Online-Nachricht - Donnerstag, 30.03.2017

Versicherungsvertragsrecht | Erstattungsfähigkeit der Kosten einer Lasik-Operation (BGH)

Die Fehlsichtigkeit auf beiden Augen von -3 bzw. -2,75 Dioptrien stellt eine Krankheit im Sinne von § 1 Abs. 2 der Musterbedingungen für die Krankheitskosten- und Krankenhaustagegeldversicherung dar. Daher muss der private Krankenversicherer bei Vorliegen der weiteren Voraussetzungen auch die Kosten einer Lasik-Operation zur Beseitigung dieser Fehlsichtigkeit tragen ().

Sachverhalt: Im Streitfall begehrte die Klägerin, die eine Lasik-Operation erfolgreich hatte durchführen lassen, die Erstattung der dafür angefallenen Kosten in Höhe von rund 3.500 €.

In § 1 Abs. 2 der dem Versicherungsvertrag zugrunde liegenden Allgemeinen Versicherungsbedingungen, die insoweit den Musterbedingungen für die Krankheitskosten- und Krankenhaustagegeldversicherung (MB/KK) entsprechen, heißt es:

"Versicherungsfall ist die medizinisch notwendige Heilbehandlung einer versicherten Person wegen Krankheit oder Unfallfolgen (…)."

Die Klage war in den Vorinstanzen erfolglos geblieben.

Hierzu führten die Richter des BGH weiter aus:

  • Für den Krankheitsbegriff in Allgemeinen Versicherungsbedingungen komme es nicht auf das Verständnis in medizinischen Fachkreisen, sondern auf das Verständnis eines durchschnittlichen Versicherungsnehmers an.

  • Dieser wird davon ausgehen, dass zum Normalzustand der Sehfähigkeit ein beschwerdefreies Lesen und eine gefahrenfreie Teilnahme am Straßenverkehr gehören.

  • Ein durchschnittlicher Versicherungsnehmer wird das Vorliegen einer bedingungsgemäßen Krankheit annehmen, wenn bei ihm eine nicht nur ganz geringfügige Beeinträchtigung dieser körperlichen Normalfunktion vorliegt, die ohne Korrektur ein beschwerdefreies Sehen nicht ermöglicht.

Hinweis:

Der BGH hat den Rechtsstreit zur Prüfung der weiteren Frage, ob die durchgeführte Operation eine medizinisch notwendige Heilbehandlung darstellte, an das Berufungsgericht zurückverwiesen. Dabei hat das Gericht darauf hingewiesen, dass diese Notwendigkeit bei der gegebenen Bedingungslage nicht allein wegen der Üblichkeit des Tragens einer Brille oder von Kontaktlinsen verneint werden kann.

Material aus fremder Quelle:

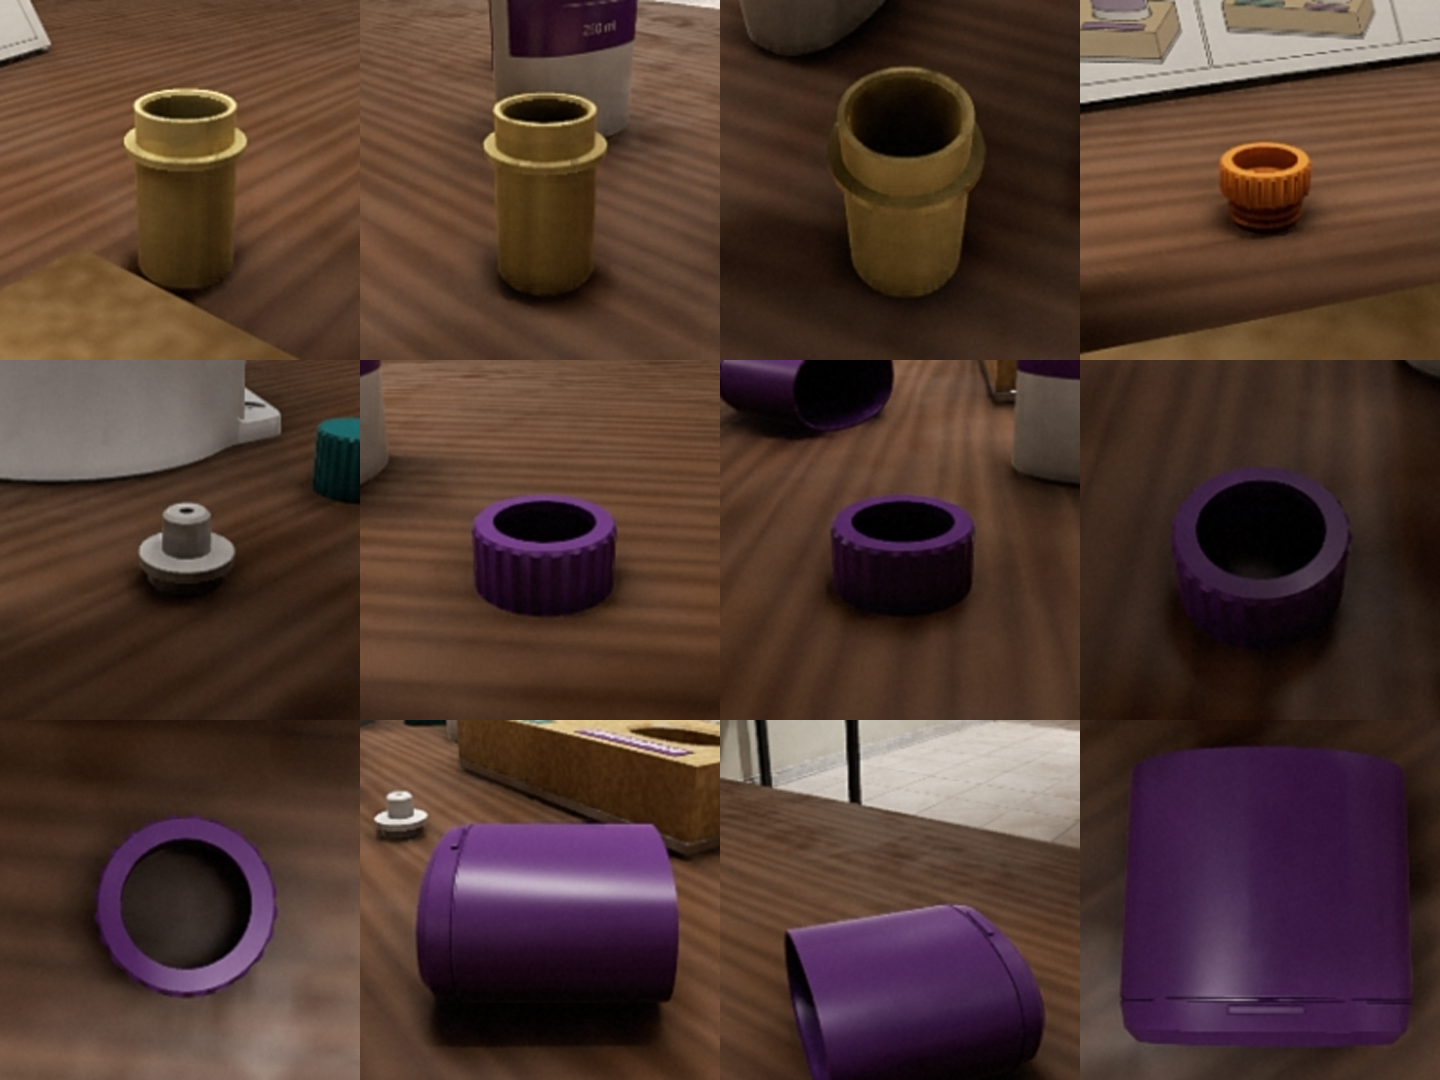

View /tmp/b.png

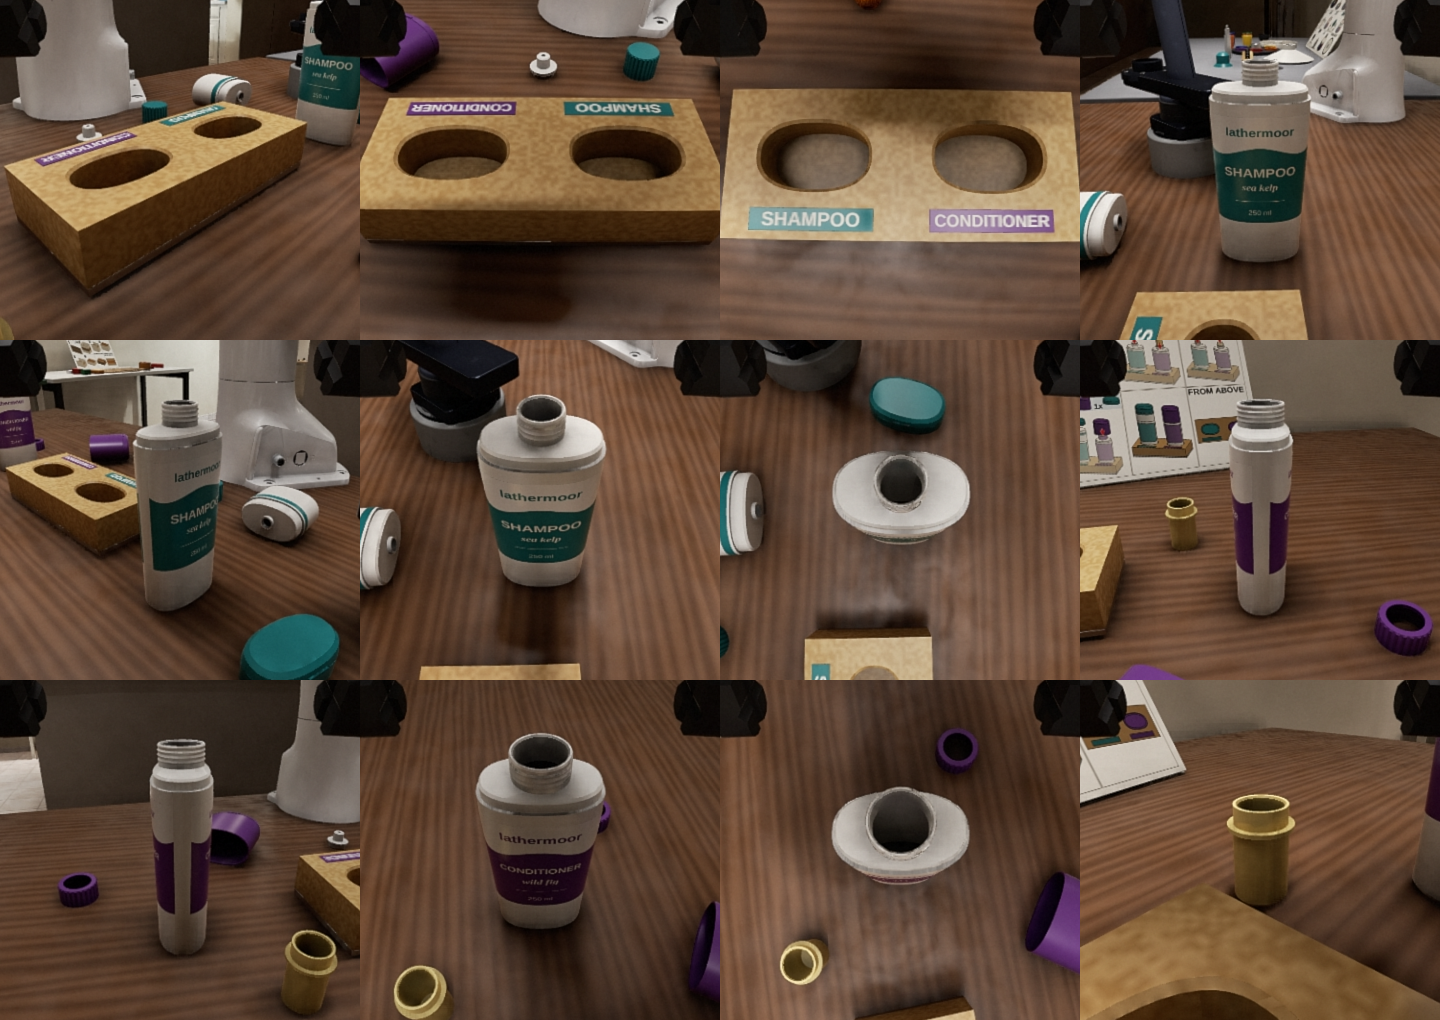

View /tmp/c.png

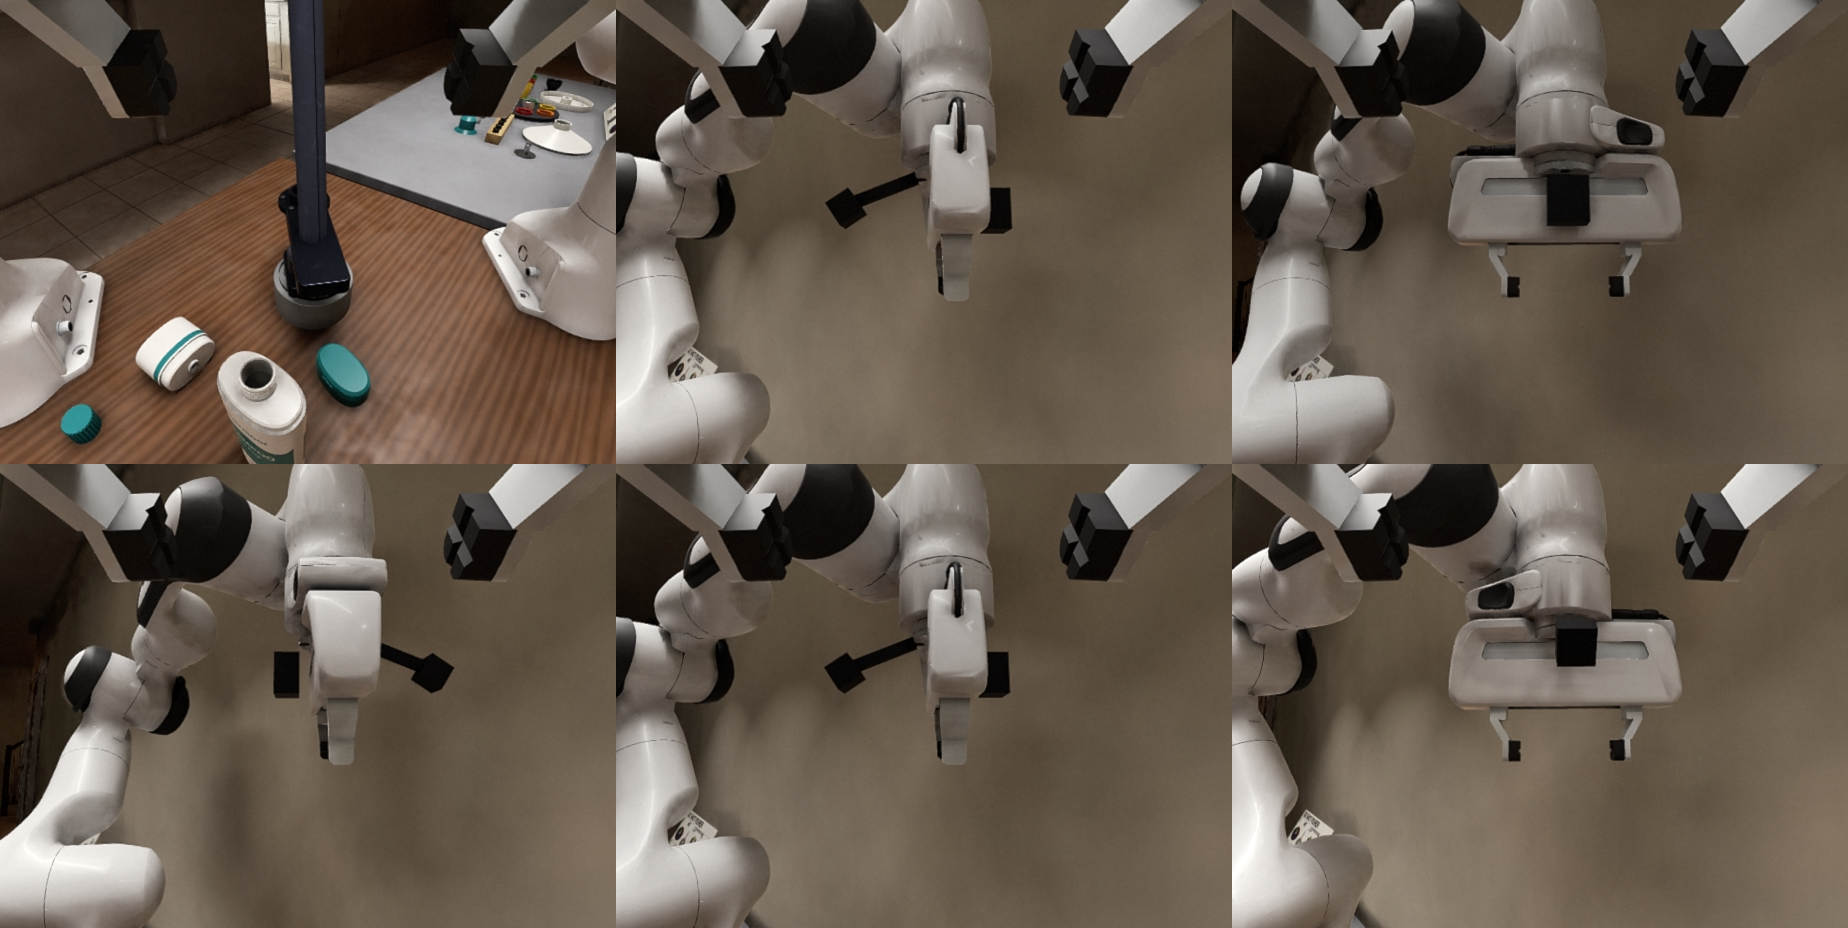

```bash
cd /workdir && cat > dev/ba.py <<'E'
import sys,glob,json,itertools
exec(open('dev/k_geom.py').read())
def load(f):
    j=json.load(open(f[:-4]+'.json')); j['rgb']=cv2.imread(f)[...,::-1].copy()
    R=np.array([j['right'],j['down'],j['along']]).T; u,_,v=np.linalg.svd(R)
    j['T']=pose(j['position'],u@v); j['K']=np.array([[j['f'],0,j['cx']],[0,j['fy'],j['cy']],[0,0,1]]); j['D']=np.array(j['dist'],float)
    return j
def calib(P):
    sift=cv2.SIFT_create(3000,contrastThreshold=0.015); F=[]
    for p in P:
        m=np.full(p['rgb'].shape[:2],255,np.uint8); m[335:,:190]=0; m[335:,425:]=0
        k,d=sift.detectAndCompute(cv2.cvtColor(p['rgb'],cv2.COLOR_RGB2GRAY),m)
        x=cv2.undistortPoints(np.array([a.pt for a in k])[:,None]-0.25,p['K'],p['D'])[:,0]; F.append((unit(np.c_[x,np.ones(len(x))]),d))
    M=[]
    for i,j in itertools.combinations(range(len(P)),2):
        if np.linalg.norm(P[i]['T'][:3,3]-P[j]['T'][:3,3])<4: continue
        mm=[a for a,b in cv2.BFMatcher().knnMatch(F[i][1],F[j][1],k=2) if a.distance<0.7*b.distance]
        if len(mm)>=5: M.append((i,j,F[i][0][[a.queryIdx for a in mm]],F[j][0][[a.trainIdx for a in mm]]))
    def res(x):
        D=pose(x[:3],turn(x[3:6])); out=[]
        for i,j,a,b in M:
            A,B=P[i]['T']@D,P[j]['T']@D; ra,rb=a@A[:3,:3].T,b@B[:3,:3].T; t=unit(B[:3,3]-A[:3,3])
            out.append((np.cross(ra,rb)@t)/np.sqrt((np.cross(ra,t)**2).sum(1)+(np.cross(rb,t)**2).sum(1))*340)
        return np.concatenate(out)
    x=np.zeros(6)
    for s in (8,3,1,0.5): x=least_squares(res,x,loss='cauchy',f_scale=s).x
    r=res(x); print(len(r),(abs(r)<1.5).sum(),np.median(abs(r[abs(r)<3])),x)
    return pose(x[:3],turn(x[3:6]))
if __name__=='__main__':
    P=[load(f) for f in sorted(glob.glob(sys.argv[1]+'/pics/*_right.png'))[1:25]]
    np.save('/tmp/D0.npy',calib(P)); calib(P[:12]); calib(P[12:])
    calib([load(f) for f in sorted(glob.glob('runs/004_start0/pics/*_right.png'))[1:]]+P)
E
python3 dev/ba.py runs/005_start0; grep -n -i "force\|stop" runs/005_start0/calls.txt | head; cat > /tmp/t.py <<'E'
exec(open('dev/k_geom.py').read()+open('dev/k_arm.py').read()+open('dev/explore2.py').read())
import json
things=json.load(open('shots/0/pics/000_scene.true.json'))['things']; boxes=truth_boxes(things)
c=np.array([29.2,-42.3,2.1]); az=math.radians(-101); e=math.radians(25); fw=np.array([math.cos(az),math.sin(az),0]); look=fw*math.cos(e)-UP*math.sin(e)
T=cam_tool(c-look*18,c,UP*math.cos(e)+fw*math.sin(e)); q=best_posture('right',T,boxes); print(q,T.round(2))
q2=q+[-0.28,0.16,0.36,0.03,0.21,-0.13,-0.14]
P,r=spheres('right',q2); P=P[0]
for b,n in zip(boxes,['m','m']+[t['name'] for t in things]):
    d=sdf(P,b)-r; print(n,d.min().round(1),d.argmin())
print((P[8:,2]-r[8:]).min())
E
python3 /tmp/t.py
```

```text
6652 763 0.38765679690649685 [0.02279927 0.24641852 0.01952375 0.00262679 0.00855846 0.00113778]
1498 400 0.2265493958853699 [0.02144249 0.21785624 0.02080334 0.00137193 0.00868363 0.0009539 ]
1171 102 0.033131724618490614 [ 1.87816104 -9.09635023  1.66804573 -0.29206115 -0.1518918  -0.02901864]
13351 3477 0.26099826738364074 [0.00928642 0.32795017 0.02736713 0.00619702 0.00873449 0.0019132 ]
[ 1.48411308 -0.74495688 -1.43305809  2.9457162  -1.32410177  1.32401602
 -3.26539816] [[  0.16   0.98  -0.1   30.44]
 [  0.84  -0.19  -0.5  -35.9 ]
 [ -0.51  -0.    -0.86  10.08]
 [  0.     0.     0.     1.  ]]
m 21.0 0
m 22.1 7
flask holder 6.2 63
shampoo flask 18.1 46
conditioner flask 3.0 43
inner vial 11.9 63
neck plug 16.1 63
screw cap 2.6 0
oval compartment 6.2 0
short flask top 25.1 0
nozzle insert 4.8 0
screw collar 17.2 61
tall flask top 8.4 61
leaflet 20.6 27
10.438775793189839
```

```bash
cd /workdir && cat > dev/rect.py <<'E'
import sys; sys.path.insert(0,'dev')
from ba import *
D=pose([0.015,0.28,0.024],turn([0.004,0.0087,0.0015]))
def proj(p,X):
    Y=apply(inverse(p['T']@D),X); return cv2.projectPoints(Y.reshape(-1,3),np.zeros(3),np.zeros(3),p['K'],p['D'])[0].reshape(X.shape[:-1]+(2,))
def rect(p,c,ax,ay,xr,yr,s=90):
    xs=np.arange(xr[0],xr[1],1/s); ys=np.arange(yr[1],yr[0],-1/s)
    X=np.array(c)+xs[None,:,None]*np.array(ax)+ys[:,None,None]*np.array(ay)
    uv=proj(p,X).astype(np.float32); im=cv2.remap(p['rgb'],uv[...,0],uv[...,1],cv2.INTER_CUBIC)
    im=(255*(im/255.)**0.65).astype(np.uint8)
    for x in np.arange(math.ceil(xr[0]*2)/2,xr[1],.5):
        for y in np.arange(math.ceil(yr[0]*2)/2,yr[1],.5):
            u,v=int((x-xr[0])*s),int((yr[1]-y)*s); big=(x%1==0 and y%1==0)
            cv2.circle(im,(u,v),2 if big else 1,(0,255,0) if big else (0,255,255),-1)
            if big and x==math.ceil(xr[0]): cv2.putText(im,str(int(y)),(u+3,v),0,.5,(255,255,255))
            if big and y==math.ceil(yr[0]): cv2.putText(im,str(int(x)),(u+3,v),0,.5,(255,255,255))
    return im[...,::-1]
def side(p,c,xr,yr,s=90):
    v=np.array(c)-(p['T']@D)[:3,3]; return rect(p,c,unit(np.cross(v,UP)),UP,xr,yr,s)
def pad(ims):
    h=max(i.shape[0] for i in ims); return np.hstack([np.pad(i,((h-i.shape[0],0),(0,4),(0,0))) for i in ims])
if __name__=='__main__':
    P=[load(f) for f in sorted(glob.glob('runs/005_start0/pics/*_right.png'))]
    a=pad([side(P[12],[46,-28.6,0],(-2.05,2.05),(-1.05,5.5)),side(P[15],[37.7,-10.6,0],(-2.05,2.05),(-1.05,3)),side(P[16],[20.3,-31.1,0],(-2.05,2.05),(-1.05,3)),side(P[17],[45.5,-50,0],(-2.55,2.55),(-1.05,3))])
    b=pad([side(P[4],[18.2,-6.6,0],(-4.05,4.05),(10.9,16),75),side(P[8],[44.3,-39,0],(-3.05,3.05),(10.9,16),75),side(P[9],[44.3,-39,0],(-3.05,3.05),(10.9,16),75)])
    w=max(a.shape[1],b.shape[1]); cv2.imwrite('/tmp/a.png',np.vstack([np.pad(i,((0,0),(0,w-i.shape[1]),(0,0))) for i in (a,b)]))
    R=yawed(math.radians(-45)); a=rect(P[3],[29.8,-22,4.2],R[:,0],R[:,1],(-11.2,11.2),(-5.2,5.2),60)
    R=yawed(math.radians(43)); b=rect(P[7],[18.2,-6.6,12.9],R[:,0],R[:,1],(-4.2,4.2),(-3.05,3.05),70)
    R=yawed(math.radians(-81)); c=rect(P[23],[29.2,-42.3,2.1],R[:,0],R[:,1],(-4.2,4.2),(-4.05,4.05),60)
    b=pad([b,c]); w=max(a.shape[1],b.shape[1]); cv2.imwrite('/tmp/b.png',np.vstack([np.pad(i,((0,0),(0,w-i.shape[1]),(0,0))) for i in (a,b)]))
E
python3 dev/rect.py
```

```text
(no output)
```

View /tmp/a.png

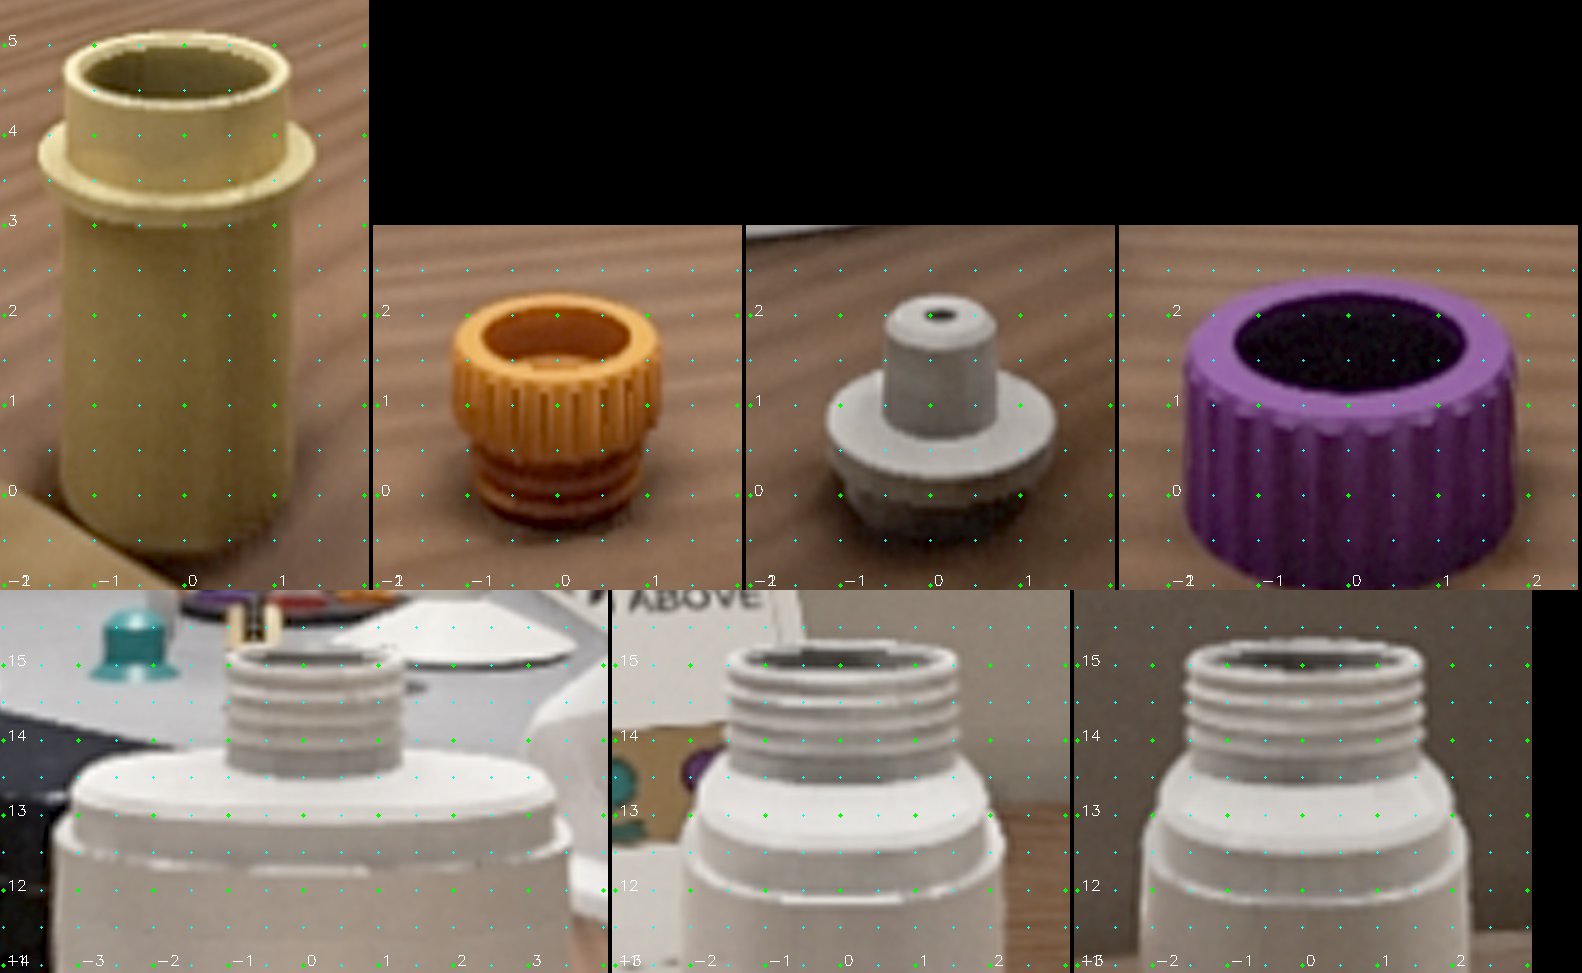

Dies hat der BGH damit begründet, dass das Tragen einer Sehhilfe in Bezug auf die Fehlsichtigkeit keine Heilbehandlung darstellt, Brillen und Kontaktlinsen vielmehr lediglich Hilfsmittel sind, mit denen körperliche Defekte über einen längeren Zeitraum ausgeglichen werden, und die vereinbarten Allgemeinen Versicherungsbedingungen dem Versicherungsnehmer an keiner Stelle deutlich machen, dass die Erstattungsfähigkeit der Kosten einer medizinisch notwendigen Heilbehandlung grundsätzlich davon abhängen soll, ob er (dauerhaft) auf ein Hilfsmittel zurückgreifen kann, das den bei ihm bestehenden anormalen Körperzustand auszugleichen oder abzuschwächen geeignet ist, ohne am eigentlichen Leiden etwas zu ändern.